16 answers

My Daughter Doesn't Want to See Biological Father

I am married with three kids. My oldest is from another relationship. My husband has been raising my oldest since she was one. Her biological father has been in and out of her life for seven years and only comes around about ever two years. Well this year at Christmas time he wanted to see her. I have been fairly straight forward with her. Telling her that he just has never grown up and I don't know that he ever will. Of course it was in words that she would understand. We (my husband and I) asked her if she would want to see him and she told us no. Because of her decision, which I am extremly proud of, we have heard that he is seeking vistitations. he is not someone that needs her every other weekend. He is not responsible enough. His own family agrees with me. Does anyone have any suggestions or no any of the laws if a child doesn't want to see the father? Please help!

What can I do next?

Featured Answers

Does he know she doesn't want to see him? See if he will go to mediation, otherwise hope you get a judge who will listen to the child.

More Answers

I would sit down with the bio and discuss what he wants and try to come up with a reasonable compromise. I'm just afraid that the lawyers and court may take some of the comments that you say to be hostile towards the father and say that you turned her against him. I'm not saying that you did, but in this day in age, you have to be careful of what you say as anything can be used against you.

If your daughter doesn't want to see her, ask her why and then that that info to him in a calm manner and explain that you just want to respect your daughters wishes. Then tell him that maybe some time in the future, she may change her mind. She may want to get to know him.

Hope this helps.

1 mom found this helpful

If you think you need a lawyer, I actually am currently using one out of Olathe for my husband and I to get custody of his oldest daughter.
I think that if you can get his family on your side agreeing that he doesn't deserve visitation, you have it made. What more evidence would you need? If that doesn't work, maybe you should just agree to supervised visitation. That way, you and your husband could still be there for her while she's with her biological father.
Please doen't tell her anything negative about her father. It is her right to develop her own opinion.

In the state of Missouri if you were never married to the father, the mother has sole custody unless custody and visitation have been ordered through the court. My 7 yr old goes through spurts on seeing his biological father and I even had the school counselor talk to him about it. My ex only comes around and is consistent when it is football season b/c he is my son's coach. The other 9 months of the year we have to track him down like Magnum PI. The counselor said if the child has already determined in their mind that they don't want a relationship and they are ok with their life how it is, it's actually very healthy and adult of them. Alot of kids carry around unnecessary guilt about thier parents and if your daughter has come to this conclusion on her own then good for her! Maybe calling her school counselor and having a 3rd party involved may help...best of luck to you!

I do have a suggestion. I'm not an expert on this, but here lately I've been in family court for child support and have observed other cases. What I've heard the mothers do is make a case for why they feel visits should be supervised or why the father should not see the child at all. I understand that she may not want to see her father and I'd tell the judge as much. Who knows? The judge may deny visitation, grant him one supervised visit a month or whatever.
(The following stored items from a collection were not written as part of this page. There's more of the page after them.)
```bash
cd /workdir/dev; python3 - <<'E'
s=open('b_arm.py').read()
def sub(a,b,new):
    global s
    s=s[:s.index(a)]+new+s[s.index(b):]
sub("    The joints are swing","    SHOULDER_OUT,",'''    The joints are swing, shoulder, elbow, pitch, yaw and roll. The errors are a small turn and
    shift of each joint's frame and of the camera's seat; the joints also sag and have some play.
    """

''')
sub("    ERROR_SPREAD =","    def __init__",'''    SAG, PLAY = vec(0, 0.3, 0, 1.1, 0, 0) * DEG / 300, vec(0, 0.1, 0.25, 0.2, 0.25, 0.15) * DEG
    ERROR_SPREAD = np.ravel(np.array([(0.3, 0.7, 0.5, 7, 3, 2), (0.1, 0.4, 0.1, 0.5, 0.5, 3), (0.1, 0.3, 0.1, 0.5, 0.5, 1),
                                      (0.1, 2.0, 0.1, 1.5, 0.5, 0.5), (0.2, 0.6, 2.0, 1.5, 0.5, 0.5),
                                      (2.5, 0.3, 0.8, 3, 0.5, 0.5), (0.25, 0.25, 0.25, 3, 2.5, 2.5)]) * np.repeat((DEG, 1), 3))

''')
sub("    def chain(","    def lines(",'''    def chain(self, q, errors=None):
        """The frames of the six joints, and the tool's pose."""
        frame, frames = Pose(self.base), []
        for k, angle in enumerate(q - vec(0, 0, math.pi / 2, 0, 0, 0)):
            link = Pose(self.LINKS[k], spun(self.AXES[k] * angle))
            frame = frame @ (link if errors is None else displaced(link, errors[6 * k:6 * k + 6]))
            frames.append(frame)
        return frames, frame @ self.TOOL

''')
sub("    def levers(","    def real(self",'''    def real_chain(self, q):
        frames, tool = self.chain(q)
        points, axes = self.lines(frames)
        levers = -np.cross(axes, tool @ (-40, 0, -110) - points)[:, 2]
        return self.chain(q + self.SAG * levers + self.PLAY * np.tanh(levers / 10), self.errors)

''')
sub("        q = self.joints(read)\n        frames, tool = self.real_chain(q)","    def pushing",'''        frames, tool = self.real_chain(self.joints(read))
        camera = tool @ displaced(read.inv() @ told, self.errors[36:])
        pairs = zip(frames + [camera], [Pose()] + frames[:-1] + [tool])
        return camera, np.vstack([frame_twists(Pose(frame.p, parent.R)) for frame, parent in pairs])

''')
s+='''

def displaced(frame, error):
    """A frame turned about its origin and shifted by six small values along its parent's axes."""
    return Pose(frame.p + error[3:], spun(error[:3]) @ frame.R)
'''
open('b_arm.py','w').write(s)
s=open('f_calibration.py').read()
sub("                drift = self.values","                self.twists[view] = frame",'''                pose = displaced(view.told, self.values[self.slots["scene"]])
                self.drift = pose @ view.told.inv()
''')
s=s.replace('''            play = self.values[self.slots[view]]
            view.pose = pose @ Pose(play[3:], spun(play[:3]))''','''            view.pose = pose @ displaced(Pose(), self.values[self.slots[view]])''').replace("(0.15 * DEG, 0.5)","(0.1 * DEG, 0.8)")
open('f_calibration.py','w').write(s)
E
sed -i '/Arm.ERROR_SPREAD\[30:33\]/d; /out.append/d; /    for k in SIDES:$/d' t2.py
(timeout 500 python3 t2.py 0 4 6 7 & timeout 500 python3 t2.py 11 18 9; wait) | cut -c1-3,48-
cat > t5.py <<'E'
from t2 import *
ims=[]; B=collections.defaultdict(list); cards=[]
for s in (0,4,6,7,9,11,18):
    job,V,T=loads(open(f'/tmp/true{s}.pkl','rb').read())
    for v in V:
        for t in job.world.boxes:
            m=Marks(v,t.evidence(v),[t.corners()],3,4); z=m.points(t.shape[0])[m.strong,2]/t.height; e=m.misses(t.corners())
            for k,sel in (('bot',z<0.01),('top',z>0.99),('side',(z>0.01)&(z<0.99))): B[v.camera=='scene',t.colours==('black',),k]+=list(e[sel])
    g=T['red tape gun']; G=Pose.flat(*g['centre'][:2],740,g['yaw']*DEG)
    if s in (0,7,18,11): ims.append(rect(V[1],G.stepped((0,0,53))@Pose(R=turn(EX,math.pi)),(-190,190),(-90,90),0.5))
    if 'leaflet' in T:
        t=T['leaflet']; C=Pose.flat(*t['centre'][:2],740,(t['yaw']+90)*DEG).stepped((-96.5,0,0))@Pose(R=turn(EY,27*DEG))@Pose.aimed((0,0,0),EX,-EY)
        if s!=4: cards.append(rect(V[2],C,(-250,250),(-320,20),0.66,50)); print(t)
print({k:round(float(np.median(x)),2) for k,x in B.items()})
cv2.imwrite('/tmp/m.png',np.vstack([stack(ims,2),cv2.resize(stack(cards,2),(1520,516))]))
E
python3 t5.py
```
Could you get him to sign off on his parental rights? That might be an option as well. Good luck!

It is going to depend on what state you live in and whether you and the father were ever married. In some states, Oklahoma for example, if the mother and father were never married, the mother assumes sole rights and sole custody. He is not intitled to anything. If he sues for visitation and presses the issue, you can always request supervised visitation. He is responsible for paying for the supervised part. Make sure it's someone with the court and not a family member. If you live in another state, you will definitely want to check with an attorney.
I am a single mom and am going through this with my daughter's biological father. I contacted my lawyers and that is exactly what they told me. Let me know if you have any more questions.

I would definitely talk to a lawyer. He may advise a child psychologist to talk to your daughter and on your behalf. I would also make it clear to him that I intended to fight this, and he may back off. Good luck, K..

The only thing I can think of is to seek a lawyer (for your daughter, not you) and have it legally documented and from your daughters own mouth that she does not wish to see her father. Hopefully that will stand up in court... I can't see why it wouldn't. She may even have to make her statement on the stand. However the legal system works, it is your daughters decision and not the biological fathers. My stepfather raised me from when I was 5. My biological father and your daughters biological father have a few things in common. When I got a lot older, I went to meet him and I wasn't missing too much. But you must make it stressed and noted that this is your daughters decision and not the biological fathers. Hope this helps and God Bless You and Your Family.

Does he know she doesn't want to see him? See if he will go to mediation, otherwise hope you get a judge who will listen to the child.